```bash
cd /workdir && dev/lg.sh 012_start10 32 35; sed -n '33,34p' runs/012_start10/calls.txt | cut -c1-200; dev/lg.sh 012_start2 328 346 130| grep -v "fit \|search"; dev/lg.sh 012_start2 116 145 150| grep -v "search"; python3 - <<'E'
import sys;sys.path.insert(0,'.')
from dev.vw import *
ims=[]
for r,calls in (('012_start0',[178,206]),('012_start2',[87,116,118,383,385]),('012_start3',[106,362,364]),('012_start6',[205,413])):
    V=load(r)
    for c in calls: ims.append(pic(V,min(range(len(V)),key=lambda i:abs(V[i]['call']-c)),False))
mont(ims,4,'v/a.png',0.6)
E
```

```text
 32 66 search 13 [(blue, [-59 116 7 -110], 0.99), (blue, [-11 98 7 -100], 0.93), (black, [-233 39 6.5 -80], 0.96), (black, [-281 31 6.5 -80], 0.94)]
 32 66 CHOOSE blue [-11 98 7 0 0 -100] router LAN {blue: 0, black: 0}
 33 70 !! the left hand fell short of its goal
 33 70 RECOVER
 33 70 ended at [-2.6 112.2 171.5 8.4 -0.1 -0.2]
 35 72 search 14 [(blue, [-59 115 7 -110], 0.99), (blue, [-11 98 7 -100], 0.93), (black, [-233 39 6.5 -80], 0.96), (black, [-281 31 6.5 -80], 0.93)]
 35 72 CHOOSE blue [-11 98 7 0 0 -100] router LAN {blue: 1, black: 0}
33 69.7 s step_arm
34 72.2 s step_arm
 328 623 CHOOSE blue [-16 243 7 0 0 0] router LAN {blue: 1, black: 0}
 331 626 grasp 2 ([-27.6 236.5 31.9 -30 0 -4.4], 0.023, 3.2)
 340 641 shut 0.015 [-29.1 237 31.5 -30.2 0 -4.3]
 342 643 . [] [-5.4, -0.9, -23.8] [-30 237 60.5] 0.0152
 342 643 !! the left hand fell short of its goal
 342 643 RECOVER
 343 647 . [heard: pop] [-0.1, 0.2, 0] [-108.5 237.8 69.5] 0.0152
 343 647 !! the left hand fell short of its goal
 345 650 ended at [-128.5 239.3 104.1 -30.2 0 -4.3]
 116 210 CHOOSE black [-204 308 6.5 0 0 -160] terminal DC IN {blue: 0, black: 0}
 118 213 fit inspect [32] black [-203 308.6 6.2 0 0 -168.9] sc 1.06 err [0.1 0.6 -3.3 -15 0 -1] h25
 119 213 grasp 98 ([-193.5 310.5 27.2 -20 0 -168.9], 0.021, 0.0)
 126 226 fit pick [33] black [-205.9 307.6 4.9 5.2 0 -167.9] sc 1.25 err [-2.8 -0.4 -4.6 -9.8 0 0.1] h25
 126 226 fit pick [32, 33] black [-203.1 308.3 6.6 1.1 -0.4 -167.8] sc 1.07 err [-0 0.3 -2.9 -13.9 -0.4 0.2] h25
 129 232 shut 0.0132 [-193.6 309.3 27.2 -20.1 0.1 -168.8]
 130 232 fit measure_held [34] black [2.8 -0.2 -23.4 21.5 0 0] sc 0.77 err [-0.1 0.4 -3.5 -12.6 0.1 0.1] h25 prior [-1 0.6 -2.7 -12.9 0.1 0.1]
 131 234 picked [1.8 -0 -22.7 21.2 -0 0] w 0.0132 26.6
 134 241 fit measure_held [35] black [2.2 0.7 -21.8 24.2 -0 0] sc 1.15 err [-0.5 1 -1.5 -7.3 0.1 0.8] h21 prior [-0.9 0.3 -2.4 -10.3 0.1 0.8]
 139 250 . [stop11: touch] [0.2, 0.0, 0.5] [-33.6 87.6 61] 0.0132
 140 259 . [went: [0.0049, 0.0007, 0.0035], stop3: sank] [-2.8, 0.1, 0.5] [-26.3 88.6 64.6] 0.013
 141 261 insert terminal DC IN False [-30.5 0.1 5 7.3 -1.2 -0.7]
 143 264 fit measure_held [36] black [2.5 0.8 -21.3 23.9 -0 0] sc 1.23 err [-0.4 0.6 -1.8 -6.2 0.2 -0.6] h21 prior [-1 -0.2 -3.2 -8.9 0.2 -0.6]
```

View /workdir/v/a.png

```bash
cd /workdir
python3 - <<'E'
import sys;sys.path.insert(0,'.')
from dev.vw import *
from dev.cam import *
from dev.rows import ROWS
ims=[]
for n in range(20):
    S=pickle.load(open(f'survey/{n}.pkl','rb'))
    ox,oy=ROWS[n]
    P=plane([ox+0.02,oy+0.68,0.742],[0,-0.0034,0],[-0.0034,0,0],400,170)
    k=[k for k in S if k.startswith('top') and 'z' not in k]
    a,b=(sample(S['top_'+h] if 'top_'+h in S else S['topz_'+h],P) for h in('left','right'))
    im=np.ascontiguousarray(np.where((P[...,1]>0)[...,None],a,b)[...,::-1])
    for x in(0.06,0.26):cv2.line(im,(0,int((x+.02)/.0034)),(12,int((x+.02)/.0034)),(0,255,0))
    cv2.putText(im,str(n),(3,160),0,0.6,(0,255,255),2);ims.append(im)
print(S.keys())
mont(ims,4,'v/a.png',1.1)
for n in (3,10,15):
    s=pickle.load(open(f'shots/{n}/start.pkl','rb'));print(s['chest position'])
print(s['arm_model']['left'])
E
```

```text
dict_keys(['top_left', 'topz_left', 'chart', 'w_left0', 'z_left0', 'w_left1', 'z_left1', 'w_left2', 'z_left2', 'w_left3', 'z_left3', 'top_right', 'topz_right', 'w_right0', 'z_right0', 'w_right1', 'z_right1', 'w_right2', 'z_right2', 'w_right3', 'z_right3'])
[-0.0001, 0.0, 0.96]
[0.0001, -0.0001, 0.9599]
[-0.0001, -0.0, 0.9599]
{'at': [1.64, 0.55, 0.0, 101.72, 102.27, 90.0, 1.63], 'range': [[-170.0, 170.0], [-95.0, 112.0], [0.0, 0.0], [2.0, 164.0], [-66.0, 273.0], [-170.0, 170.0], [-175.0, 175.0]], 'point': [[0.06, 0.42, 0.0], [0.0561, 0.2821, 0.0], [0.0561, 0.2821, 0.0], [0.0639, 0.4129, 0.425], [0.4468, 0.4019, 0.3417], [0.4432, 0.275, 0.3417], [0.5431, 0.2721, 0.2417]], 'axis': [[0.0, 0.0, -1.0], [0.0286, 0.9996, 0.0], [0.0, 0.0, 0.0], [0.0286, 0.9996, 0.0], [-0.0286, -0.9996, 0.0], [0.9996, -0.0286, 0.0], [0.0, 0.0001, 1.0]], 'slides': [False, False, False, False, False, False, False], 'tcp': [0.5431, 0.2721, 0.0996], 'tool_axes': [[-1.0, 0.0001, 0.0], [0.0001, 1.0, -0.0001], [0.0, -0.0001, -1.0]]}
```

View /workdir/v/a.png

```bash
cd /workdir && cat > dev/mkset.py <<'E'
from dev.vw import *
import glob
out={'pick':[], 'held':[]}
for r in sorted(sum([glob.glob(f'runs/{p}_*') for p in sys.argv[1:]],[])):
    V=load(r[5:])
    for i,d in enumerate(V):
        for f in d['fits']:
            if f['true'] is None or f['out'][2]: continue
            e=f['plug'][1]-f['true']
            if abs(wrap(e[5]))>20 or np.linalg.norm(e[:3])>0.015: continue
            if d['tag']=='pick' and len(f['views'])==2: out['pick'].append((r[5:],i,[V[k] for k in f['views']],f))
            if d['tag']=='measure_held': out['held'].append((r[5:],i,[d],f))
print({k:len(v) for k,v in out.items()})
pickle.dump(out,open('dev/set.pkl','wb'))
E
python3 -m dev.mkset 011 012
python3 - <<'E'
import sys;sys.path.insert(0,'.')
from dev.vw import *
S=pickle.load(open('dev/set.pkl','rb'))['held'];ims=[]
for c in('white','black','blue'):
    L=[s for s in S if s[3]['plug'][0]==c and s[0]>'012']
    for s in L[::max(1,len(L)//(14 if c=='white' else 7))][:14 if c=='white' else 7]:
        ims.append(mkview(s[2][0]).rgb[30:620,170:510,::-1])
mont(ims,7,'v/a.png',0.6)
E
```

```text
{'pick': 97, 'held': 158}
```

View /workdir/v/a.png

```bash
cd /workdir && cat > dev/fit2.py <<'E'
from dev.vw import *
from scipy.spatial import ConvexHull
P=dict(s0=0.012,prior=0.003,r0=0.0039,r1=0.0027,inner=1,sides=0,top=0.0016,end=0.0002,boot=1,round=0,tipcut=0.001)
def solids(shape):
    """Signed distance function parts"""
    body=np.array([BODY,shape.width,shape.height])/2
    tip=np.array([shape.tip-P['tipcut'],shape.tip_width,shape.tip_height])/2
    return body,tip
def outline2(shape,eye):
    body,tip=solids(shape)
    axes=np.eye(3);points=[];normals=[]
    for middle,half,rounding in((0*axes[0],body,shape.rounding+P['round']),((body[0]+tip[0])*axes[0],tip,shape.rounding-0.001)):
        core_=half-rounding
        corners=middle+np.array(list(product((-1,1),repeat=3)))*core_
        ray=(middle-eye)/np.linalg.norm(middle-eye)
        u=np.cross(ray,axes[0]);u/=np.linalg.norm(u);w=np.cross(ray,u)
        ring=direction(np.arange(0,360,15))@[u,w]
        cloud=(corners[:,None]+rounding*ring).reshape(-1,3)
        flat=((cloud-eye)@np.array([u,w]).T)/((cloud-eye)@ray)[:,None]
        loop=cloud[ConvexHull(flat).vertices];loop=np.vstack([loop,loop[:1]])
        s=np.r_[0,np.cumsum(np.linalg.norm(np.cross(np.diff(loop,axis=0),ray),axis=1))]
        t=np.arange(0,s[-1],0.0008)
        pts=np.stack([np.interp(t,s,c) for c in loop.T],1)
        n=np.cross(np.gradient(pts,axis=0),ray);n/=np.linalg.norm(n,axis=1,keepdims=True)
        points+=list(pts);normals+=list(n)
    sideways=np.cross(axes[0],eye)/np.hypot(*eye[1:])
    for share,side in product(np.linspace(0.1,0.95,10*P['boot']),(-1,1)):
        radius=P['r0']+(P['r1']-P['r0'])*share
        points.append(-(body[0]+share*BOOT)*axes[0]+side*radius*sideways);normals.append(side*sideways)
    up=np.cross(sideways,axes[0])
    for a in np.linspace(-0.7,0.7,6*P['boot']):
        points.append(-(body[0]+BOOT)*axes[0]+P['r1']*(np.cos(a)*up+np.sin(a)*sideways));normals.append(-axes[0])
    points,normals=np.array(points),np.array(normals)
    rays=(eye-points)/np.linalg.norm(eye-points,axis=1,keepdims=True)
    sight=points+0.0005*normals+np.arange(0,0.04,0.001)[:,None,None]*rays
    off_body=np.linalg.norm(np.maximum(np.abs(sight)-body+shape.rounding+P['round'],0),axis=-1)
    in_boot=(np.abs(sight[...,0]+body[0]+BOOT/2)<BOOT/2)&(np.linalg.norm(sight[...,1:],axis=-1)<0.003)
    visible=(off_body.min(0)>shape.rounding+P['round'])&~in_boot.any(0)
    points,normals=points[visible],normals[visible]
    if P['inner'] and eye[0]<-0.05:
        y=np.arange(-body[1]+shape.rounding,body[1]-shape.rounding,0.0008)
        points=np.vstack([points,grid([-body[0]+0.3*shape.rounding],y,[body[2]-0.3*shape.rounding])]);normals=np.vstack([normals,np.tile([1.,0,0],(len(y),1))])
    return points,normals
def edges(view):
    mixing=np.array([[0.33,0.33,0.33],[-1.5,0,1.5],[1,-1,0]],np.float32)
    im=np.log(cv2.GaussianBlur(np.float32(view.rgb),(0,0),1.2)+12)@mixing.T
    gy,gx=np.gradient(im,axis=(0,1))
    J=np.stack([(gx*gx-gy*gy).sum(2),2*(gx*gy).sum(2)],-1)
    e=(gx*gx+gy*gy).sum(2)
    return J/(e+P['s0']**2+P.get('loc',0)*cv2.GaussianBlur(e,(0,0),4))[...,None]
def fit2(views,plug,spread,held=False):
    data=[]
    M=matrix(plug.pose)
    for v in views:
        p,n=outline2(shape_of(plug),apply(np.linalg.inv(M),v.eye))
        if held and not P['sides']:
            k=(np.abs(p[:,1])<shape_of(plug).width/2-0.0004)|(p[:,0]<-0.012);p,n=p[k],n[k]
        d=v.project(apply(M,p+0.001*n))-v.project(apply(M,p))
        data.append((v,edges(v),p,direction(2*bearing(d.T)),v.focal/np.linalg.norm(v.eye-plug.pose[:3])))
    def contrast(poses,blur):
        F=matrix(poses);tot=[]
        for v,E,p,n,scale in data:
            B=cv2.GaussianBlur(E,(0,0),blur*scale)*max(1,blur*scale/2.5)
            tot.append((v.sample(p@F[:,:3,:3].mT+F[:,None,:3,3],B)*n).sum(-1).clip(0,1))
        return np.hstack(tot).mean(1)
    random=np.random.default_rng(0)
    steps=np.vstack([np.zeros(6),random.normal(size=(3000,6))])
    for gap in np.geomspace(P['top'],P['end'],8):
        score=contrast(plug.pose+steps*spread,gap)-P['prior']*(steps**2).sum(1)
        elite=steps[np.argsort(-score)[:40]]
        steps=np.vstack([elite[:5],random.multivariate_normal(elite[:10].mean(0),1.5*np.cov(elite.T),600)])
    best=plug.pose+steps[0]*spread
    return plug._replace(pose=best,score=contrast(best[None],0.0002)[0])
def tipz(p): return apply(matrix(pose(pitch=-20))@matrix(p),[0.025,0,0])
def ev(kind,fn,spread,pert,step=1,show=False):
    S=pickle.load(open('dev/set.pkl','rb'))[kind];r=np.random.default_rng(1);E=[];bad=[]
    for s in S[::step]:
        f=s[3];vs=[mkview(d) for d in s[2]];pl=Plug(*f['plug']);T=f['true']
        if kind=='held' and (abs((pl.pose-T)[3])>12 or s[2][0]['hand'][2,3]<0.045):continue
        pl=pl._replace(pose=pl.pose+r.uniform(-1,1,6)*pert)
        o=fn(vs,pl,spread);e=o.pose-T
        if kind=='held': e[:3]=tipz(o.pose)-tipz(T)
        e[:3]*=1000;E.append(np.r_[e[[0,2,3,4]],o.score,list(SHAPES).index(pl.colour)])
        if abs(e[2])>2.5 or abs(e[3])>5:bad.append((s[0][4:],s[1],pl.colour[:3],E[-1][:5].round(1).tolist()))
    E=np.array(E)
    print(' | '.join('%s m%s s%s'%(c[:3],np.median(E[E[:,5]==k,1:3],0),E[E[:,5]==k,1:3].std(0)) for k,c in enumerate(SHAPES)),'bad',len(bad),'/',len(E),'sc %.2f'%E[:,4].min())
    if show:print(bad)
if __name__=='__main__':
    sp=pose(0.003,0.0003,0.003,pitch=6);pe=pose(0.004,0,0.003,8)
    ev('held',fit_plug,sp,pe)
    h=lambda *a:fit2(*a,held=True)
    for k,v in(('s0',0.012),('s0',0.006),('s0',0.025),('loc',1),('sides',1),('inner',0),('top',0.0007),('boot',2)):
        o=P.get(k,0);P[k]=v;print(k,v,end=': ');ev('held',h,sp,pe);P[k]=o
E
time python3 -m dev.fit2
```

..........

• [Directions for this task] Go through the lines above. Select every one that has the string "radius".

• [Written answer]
        radius=P['r0']+(P['r1']-P['r0'])*share
        points.append(-(body[0]+share*BOOT)*axes[0]+side*radius*sideways);normals.append(side*sideways)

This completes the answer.